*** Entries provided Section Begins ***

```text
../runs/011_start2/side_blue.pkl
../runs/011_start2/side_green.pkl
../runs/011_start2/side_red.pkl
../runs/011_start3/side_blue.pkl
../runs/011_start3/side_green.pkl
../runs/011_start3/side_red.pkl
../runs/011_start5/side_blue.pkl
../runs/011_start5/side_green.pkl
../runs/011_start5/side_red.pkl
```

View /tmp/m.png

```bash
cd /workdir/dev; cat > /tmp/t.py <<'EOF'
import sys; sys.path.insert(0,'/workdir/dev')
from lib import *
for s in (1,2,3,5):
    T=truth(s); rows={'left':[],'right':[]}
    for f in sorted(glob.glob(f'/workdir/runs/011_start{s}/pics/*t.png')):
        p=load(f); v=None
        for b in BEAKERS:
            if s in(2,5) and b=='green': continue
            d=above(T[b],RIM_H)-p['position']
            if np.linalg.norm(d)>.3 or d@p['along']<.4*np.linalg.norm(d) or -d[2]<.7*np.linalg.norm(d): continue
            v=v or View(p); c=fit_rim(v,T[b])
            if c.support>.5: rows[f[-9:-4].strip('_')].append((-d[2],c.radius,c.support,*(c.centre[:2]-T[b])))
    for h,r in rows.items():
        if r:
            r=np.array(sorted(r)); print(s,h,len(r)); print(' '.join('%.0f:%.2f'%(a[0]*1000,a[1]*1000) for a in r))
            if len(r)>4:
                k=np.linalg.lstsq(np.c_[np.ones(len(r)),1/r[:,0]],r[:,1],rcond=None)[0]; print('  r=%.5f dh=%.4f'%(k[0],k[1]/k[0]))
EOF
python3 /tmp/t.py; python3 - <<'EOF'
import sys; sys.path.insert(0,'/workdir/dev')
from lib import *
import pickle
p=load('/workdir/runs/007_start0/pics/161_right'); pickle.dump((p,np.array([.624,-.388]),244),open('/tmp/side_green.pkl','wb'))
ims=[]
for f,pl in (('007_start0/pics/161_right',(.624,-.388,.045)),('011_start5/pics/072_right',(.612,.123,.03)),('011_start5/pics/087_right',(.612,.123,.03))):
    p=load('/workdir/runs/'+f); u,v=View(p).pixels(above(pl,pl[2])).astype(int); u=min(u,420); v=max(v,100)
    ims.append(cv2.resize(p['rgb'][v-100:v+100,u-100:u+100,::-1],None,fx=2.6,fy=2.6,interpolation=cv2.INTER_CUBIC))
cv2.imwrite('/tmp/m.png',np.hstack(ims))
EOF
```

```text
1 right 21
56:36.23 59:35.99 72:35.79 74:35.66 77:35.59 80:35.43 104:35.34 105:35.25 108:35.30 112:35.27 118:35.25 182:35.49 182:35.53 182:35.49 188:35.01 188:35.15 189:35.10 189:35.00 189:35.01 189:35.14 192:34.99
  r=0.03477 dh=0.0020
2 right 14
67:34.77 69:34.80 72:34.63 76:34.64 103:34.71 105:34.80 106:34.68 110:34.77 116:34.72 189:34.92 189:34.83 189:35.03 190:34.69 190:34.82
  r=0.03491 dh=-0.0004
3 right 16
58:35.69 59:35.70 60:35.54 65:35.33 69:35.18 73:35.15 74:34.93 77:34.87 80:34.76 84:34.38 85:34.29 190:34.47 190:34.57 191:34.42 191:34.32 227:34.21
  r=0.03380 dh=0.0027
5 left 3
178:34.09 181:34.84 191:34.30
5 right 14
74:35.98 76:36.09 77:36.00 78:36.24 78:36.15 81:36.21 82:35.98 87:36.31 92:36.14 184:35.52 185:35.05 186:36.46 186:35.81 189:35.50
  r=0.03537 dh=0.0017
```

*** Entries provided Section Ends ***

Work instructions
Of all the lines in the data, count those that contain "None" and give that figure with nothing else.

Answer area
3